Quel est le fait, la phrase, qui vous a le plus marqué ?
Ce sont les témoignages des ministres de pays comme l’Afghanistan et la Jordanie, présents à la soirée organisée par l’Ambassade de Suisse. Les infrastructures de distribution ou de traitement de l’eau de ces pays sont endommagés par la violence des conflits armés ce qui rend l’accès à l’eau potable difficile. Le Geneva Water Hub, avec d’autres partenaires, a pris l’initiative de proposer une liste de principes légaux visant à protéger les infrastructures liées à l’eau dans le cas de conflits armés.
Un autre témoignage d’une représentante d’ONG présente au Yémen a mis en évidence les conséquences dévastatrices d’années de conflit sur la santé de la population civile par manque d’accès à l’eau potable. Je retiens en particulier cette phrase de Desmond Tutu (prix Nobel de la paix 1984) qu’elle a rappelée lors de sa présentation : « Faites le bien par petits bouts, là où vous êtes.
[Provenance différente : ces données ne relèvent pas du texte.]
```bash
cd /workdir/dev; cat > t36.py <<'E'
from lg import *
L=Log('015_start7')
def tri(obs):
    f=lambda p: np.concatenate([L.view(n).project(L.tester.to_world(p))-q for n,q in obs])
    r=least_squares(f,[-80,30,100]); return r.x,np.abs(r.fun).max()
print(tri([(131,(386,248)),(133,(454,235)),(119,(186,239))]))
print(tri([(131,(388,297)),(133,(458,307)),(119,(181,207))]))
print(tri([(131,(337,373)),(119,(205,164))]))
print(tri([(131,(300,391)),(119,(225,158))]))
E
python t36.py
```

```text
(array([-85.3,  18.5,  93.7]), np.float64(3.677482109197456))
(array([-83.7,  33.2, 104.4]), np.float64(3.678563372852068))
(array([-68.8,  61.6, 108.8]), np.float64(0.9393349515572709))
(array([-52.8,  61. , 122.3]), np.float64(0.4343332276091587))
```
Car ce sont ces petits bouts de bien, une fois assemblés, qui transforment le monde ».
Quelle est la contribution du groupe CSD dans la thématique de l’eau ?
À l’international, CSD s’engage au travers de la plateforme du SWP, mais également au travers de projets que nous réalisons pour différents bailleurs de fonds actifs dans la coopération internationale, souvent en lien avec d’autres partenaires du SWP. Parmi les projets en cours, on peut citer celui qui vise à améliorer les connaissances hydrogéologiques du Tchad dans le but de permettre une gestion durable et ciblée de la ressource en eau, passant par une planification réfléchie de son utilisation. Certains collaborateurs du groupe sont également membres du Corps suisse d’aide en cas de catastrophes : ils peuvent être appelés à intervenir en cas de situation humanitaire d’urgence. C’est un engagement qui fait sens pour eux comme pour notre groupe. En Suisse, CSD est représenté dans les comités de différentes associations et commissions qui traitent de la protection et de la gestion durable de la ressource en eau.
Après cet événement, quel conseil concernant l’eau pouvez-vous donner à votre entourage ?
Ne pas oublier que 80% de l’eau que nous consommons en Suisse, au travers des biens et services importés, vient de l’étranger. Les régions productrices se retrouvent en situation de stress hydrique et les ressources en eau ne sont pas toujours accessibles en quantité et/ou qualité suffisantes pour répondre à leurs propres besoins. Nous pouvons agir chacun à notre niveau, en tant que consommateur en privilégiant des produits de proximité et à faible empreinte hydrique, ou en optant pour un menu végétarien qui réduit de moitié notre empreinte hydrique individuelle.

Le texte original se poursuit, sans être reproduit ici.